Menurut dia, ayah tak perlu malu atau gengsi mengucapkan sayang pada keluarga.
“Itu bukan kelemahan. Itu kekuatan,” kata Budi.
3. Tak ada kata terlambat untuk berubah, beri perhatian pada anak

Budi menyoroti bagaimana saat ini banyak ayah yang hadir secara fisik, tapi kosong secara emosional. Sementara anak-anak hanya menunggu satu hal yakni perhatian.
Padahal, Budi menilai jika ayah cukup membutuhkan waktu 20 menit sehari untuk memberikan perhatian kepada anak seperti bermain, ngobrol, makan bersama, atau membaca cerita. Namun, hal itu harus lakukan dengan hadir penuh, tanpa distraksi.

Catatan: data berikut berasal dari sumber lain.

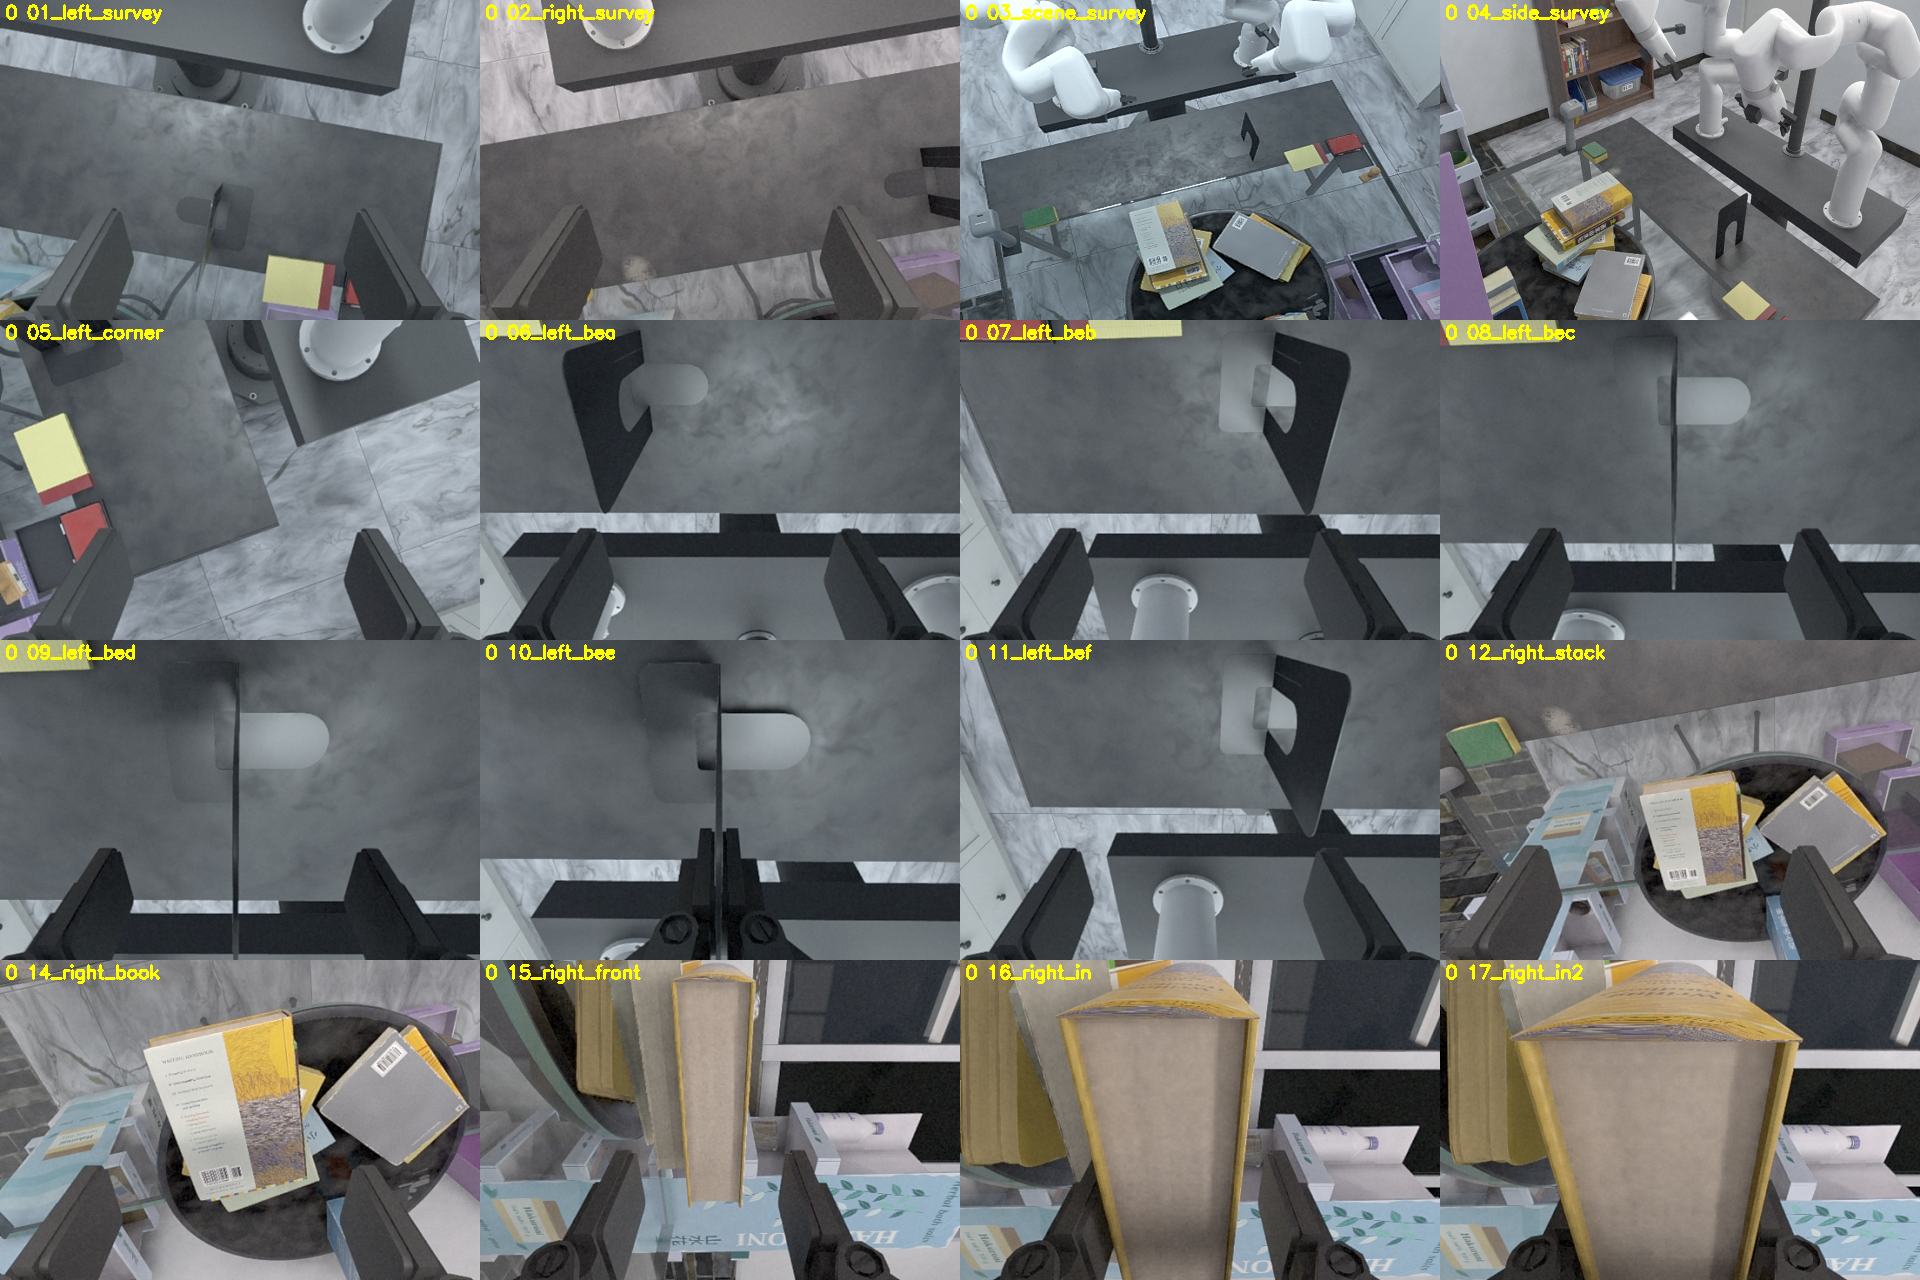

“Mungkin ada di antara kita yang merasa terlambat. Anak-anak sudah remaja, atau bahkan sudah dewasa. Kita merasa gagal. Tapi ketahuilah, tidak ada kata terlambat untuk berubah. Kita tidak dituntut untuk menjadi sempurna, tapi kita dituntut untuk terus belajar. Minta maaf jika perlu. Peluk mereka. Bangun kembali hubungan yang mungkin sempat retak. Karena setiap langkah kecil yang kita ambil menuju perbaikan, akan berdampak besar pada hati anak-anak kita,” ujarnya.